The Commodore Amiga 1000, released in 1985, holds a distinct place in computing history, but determining its final official software support requires understanding its unique architecture. The last major official software update released for the stock Commodore Amiga 1000 was Workbench 1.3, paired with Kickstart 1.3. This article explores the technical reasons behind this limitation, the unique writable control store system used by the A1000, and why later operating system versions were not officially supported without hardware expansions.

Unlike its successors, the Amiga 500 and Amiga 2000, the Amiga 1000 did not contain the Kickstart operating system kernel in read-only memory (ROM). Due to the high cost of ROM chips at the time of manufacturing, Commodore engineered the A1000 to load Kickstart from a floppy disk into a special area of RAM known as the Writable Control Store (WCS). This design allowed for easier updates since users could simply boot from a newer Kickstart disk rather than replacing physical chips. Consequently, the machine saw several Kickstart revisions, moving from the initial 1.0 version to 1.1, 1.2, and finally 1.3.
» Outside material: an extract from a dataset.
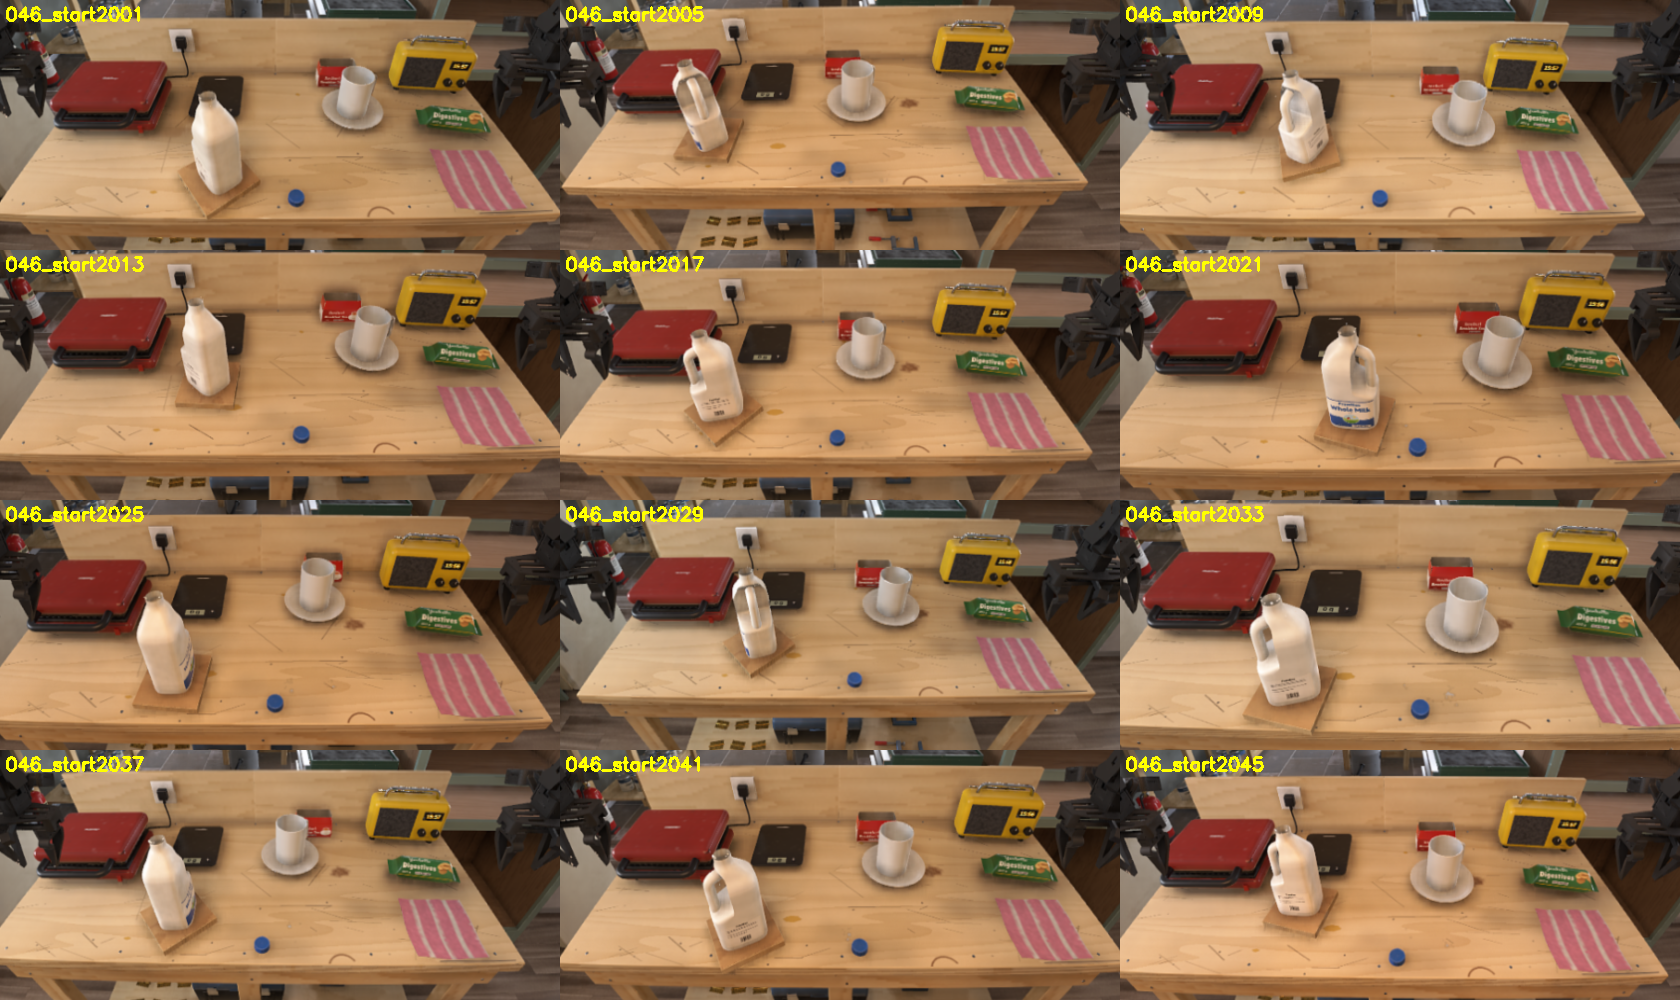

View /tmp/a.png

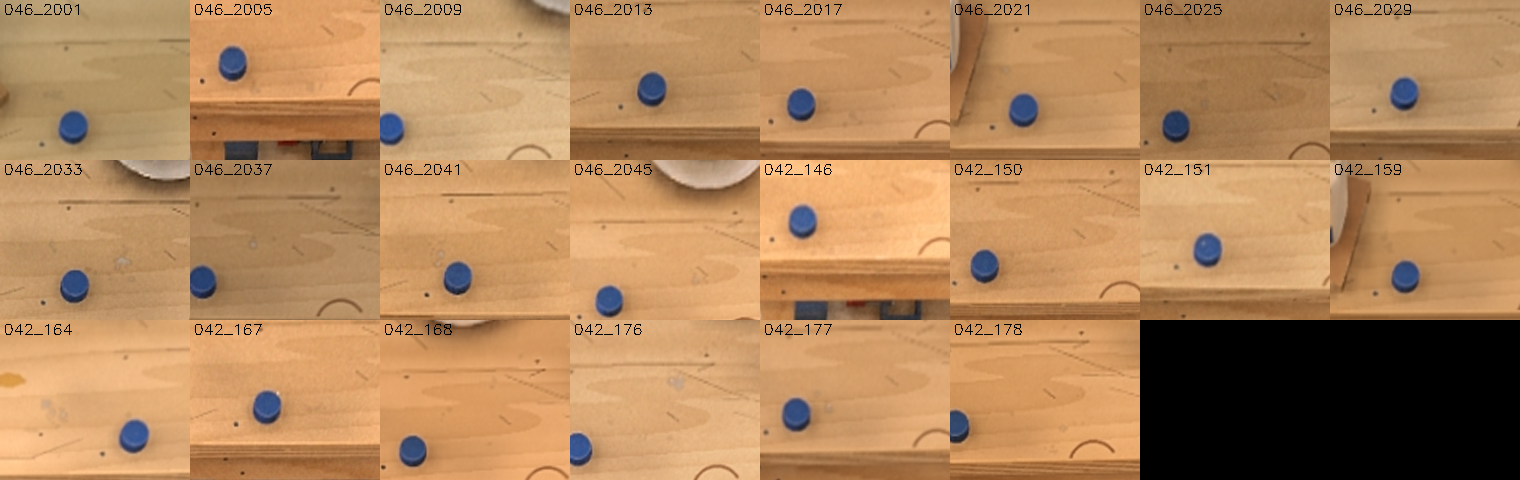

Workbench 1.3 represents the final official version of the Amiga operating system designed to run reliably on the original hardware configuration of the Amiga 1000. While later versions of the Amiga OS, such as Workbench 2.0 and 3.0, were backward compatible in some respects, they required hardware specifications that the stock A1000 did not meet. Specifically, Workbench 2.0 required a minimum of 1 MB of Chip RAM, whereas the Amiga 1000 shipped with only 256 KB of Chip RAM and 256 KB of Fast RAM. Without third-party memory expansions, the official software path ended at the 1.3 release.

Commodore eventually discontinued the Amiga 1000 in favor of the more cost-effective Amiga 500 and the expandable Amiga 2000. As the company shifted its focus to these newer models, official software development prioritized the hardware architectures found in the later machines. Although the enthusiast community continued to develop patches and unofficial updates for decades, Commodore’s last sanctioned software bundle for the A1000 remained within the 1.3 framework. This version stabilized the Original Chip Set (OCS) experience and closed the chapter on the first generation of Amiga computers.